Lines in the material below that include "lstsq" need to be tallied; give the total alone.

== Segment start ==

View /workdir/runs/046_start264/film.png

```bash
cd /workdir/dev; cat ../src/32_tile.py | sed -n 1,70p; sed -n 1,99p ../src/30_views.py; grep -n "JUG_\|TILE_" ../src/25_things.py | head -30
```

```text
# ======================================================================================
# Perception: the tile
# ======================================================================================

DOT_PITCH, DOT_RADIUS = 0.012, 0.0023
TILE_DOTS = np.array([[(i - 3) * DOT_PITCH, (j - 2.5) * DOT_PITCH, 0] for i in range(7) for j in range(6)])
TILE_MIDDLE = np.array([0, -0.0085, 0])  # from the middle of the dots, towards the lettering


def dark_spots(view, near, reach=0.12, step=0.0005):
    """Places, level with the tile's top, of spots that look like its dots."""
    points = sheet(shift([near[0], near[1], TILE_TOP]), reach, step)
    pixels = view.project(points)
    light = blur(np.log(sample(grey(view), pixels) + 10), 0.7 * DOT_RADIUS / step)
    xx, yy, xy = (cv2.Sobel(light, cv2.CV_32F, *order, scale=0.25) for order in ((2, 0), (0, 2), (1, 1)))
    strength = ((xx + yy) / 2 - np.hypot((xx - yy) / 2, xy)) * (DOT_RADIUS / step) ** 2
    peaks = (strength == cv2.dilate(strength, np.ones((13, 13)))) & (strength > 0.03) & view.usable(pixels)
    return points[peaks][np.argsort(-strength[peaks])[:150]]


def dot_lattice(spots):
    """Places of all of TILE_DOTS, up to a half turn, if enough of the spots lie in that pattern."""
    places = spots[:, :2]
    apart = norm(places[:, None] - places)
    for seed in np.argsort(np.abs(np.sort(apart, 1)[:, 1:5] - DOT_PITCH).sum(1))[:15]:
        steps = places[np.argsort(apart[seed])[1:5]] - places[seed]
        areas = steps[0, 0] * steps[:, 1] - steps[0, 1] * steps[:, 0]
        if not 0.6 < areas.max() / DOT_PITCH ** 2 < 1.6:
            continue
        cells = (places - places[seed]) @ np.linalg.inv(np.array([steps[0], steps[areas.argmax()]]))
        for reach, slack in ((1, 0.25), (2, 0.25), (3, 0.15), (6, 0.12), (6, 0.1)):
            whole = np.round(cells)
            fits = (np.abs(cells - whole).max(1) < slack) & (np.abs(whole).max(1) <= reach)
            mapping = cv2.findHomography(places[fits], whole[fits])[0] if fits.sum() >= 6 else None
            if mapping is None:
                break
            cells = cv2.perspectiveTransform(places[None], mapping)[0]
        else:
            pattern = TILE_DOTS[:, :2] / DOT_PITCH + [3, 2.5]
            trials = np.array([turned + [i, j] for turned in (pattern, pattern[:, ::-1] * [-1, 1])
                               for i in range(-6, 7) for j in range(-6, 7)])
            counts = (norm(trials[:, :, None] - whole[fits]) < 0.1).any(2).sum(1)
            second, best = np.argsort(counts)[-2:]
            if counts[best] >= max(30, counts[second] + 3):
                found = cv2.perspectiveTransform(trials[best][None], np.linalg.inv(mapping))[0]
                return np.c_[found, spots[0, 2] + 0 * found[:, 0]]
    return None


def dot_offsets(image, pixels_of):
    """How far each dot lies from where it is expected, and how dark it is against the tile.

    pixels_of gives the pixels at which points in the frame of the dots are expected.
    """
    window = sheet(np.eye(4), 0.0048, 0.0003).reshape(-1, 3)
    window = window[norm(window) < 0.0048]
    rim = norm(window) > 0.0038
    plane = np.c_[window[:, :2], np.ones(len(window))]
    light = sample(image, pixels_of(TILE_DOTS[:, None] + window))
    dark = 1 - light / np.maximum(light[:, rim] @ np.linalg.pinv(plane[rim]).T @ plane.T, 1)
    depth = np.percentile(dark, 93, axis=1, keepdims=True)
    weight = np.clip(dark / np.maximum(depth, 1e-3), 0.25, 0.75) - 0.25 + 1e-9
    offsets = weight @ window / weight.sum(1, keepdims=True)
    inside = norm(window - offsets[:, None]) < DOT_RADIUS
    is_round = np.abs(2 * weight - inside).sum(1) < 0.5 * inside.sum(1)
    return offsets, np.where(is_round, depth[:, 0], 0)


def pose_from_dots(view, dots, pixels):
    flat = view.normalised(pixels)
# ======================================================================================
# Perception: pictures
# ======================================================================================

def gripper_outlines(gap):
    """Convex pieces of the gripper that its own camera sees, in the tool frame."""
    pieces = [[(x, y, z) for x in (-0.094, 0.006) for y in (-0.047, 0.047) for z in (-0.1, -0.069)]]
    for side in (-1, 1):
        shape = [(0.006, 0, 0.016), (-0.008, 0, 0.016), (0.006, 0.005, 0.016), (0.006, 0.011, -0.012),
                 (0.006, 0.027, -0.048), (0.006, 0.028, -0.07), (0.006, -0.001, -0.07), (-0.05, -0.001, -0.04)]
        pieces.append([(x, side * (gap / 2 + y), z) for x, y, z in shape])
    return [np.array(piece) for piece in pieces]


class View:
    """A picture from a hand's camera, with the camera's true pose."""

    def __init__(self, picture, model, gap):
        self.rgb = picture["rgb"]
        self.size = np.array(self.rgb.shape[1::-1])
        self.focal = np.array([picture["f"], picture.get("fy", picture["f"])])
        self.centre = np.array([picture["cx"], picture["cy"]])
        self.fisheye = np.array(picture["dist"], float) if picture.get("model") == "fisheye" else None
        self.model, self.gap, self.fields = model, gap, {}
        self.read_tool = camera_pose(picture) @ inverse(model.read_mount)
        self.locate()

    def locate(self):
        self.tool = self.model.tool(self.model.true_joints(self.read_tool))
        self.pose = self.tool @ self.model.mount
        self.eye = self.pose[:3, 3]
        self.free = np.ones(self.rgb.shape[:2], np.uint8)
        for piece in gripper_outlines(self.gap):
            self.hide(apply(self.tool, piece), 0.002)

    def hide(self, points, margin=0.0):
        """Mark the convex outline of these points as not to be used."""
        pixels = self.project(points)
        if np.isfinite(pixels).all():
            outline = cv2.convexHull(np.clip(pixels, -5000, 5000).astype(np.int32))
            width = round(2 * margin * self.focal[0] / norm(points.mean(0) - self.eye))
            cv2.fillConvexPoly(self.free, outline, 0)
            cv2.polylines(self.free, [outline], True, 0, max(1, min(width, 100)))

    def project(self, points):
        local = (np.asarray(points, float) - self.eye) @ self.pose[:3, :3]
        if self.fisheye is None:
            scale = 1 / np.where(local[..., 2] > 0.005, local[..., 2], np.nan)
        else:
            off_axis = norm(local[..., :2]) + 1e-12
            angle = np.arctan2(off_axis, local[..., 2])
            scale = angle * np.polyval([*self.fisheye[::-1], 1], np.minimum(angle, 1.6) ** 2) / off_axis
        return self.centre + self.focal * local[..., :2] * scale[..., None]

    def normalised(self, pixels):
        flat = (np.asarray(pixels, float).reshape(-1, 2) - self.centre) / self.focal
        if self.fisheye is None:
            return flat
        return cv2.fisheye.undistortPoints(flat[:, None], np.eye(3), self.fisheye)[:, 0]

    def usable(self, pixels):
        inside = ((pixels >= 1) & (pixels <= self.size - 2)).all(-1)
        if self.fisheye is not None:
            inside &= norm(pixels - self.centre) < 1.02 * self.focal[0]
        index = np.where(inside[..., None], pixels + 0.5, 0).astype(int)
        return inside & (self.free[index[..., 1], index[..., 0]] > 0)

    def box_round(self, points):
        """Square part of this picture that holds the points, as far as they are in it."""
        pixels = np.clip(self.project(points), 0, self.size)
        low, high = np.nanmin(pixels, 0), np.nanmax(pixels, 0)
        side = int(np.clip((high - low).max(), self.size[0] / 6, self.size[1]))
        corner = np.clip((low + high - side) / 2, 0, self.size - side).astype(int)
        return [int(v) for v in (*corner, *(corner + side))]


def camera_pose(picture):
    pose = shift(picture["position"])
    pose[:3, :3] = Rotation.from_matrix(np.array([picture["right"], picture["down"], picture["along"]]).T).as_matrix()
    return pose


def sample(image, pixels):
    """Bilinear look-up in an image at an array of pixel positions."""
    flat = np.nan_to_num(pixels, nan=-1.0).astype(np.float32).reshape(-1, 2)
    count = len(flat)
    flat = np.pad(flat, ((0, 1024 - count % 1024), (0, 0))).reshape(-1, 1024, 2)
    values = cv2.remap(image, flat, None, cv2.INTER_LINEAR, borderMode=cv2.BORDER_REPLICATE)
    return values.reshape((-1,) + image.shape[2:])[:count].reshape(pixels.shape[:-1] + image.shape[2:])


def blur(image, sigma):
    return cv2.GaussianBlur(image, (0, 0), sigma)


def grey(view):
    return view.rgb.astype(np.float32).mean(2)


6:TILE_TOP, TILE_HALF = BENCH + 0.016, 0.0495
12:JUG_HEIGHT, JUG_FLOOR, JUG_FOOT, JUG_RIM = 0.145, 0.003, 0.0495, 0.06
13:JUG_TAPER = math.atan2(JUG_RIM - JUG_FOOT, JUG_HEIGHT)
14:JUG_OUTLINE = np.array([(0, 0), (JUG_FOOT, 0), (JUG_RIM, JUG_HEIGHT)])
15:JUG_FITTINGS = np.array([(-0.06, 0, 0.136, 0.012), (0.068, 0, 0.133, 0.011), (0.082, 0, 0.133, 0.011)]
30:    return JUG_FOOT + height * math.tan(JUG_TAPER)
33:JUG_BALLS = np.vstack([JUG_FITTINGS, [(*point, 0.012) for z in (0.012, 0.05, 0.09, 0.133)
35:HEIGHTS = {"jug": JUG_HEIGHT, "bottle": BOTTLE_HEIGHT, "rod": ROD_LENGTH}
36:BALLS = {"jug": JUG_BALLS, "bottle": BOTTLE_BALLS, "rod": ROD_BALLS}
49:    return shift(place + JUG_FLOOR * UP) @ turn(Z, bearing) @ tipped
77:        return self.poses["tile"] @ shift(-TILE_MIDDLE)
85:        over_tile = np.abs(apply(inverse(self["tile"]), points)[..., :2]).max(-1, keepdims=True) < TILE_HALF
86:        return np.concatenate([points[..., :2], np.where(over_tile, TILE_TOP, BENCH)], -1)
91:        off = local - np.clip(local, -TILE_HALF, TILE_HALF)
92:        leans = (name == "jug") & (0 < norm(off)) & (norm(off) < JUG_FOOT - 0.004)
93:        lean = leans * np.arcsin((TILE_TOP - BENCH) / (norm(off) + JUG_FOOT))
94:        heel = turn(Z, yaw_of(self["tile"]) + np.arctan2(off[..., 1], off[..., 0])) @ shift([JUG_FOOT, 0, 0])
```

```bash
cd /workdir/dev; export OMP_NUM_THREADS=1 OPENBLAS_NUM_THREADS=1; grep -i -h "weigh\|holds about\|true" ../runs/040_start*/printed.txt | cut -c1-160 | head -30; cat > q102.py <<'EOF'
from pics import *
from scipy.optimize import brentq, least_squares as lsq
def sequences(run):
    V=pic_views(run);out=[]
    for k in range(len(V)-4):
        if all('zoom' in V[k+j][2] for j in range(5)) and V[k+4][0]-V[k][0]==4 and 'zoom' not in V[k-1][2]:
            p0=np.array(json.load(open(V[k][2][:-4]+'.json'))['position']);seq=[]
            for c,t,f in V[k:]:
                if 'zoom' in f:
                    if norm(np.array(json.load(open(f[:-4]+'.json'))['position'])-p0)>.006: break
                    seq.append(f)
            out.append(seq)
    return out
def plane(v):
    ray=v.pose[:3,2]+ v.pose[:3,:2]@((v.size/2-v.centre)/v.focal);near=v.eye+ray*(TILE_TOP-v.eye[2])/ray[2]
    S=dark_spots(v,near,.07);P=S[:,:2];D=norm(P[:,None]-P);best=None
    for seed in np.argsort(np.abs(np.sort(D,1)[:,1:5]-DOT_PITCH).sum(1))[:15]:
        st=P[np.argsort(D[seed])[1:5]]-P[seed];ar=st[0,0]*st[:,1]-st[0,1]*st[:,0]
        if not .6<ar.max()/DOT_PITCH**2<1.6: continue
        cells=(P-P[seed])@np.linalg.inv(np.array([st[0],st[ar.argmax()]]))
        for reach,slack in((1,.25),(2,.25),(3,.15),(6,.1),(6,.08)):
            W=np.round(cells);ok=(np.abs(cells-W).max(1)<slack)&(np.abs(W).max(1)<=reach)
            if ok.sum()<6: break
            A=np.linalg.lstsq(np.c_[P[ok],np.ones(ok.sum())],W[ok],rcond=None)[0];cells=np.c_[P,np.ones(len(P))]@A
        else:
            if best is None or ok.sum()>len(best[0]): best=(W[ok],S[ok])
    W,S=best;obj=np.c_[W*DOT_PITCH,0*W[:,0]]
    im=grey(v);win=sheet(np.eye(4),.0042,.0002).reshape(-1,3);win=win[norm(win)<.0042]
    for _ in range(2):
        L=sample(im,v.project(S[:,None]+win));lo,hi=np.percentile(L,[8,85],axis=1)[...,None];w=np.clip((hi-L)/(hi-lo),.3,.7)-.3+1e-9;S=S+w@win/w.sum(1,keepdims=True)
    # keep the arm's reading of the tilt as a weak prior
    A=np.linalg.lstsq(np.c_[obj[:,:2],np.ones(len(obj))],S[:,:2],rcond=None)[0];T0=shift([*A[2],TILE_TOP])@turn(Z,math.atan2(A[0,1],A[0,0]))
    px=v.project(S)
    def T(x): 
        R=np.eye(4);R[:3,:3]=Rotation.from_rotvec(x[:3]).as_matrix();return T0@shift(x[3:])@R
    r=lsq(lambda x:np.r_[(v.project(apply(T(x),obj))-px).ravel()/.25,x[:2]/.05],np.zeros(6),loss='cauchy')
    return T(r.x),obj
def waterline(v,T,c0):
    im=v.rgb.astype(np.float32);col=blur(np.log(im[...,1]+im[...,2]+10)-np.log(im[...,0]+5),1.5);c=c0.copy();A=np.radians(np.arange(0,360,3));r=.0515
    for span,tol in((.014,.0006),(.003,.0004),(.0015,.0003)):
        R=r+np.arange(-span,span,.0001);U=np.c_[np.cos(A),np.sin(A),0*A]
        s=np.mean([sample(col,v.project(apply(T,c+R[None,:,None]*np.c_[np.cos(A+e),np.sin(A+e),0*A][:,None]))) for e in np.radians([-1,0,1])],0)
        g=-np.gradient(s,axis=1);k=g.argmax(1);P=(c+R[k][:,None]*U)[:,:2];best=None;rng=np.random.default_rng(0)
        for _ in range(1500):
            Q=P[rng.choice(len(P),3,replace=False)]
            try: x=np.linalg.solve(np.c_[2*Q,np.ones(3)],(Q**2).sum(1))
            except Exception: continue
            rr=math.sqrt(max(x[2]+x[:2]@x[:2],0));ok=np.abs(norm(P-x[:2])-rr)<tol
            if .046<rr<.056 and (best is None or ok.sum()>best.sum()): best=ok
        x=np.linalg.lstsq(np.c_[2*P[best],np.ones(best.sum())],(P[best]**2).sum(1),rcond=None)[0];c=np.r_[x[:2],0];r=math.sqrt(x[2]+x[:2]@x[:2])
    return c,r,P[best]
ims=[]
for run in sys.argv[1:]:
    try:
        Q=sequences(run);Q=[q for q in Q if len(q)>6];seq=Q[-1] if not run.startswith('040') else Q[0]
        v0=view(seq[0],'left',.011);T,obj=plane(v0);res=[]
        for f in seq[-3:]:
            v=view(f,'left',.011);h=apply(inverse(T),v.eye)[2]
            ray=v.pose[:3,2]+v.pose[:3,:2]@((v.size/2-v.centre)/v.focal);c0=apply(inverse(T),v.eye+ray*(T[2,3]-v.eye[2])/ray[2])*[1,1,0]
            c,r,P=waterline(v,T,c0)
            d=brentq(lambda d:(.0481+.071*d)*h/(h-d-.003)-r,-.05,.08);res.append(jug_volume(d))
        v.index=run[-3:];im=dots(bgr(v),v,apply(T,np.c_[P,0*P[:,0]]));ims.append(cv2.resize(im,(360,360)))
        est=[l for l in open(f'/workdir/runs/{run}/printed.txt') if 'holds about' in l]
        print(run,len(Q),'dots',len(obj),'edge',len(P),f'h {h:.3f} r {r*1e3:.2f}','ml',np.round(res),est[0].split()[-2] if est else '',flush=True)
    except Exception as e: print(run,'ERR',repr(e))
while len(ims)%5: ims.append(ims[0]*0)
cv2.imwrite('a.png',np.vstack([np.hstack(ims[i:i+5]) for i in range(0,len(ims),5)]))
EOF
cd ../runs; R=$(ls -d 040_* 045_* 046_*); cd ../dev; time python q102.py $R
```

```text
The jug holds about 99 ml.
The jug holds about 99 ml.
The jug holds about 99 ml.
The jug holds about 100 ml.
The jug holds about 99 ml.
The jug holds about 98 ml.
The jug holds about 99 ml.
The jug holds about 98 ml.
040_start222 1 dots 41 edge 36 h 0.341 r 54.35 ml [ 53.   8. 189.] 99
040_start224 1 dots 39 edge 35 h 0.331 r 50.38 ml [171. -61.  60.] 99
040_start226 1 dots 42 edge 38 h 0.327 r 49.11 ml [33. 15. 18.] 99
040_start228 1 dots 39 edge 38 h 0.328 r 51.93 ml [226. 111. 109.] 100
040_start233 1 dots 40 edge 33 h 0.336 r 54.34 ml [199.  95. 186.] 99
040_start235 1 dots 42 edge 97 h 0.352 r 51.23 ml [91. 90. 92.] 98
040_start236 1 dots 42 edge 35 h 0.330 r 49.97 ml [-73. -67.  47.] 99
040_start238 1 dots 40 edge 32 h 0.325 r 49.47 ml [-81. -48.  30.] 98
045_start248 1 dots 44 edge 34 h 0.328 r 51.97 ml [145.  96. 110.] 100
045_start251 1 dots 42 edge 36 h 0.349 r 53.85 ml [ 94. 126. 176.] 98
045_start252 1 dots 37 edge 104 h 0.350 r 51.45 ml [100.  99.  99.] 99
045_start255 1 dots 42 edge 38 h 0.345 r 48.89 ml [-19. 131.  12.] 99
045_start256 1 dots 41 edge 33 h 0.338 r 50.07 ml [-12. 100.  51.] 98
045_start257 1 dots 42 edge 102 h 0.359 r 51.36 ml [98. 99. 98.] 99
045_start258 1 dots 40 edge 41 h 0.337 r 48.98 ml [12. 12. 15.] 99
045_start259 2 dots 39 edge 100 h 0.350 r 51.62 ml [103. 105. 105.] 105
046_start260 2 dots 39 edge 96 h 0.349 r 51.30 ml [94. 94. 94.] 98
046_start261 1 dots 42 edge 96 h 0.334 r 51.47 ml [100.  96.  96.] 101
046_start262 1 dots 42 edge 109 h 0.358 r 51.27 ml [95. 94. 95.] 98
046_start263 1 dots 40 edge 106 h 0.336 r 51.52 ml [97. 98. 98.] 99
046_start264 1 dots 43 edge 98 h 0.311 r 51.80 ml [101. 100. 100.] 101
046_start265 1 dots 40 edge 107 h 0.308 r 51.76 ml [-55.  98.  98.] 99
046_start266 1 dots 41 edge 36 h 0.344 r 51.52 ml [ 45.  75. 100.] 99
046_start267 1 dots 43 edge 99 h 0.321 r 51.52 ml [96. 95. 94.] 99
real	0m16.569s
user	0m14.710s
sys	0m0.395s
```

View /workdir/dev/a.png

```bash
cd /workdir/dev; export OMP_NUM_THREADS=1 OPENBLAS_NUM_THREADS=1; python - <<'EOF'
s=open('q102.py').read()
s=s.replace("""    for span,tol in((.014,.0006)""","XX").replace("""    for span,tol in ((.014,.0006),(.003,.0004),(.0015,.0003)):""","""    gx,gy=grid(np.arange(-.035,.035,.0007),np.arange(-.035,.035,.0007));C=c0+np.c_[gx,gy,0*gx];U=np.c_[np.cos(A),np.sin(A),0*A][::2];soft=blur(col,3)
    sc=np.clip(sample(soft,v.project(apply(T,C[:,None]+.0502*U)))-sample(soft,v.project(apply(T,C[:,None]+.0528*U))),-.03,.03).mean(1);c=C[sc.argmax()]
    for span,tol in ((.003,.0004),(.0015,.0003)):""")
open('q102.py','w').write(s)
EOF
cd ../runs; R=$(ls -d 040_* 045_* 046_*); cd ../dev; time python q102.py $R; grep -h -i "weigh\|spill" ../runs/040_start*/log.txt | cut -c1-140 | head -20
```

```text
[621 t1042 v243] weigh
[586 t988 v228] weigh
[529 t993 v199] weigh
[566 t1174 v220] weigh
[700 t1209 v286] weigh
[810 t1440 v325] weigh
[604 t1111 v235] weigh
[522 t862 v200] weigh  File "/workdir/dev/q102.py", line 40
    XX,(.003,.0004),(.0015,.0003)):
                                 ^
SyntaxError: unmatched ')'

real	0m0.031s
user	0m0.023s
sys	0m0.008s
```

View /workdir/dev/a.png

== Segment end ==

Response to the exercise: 3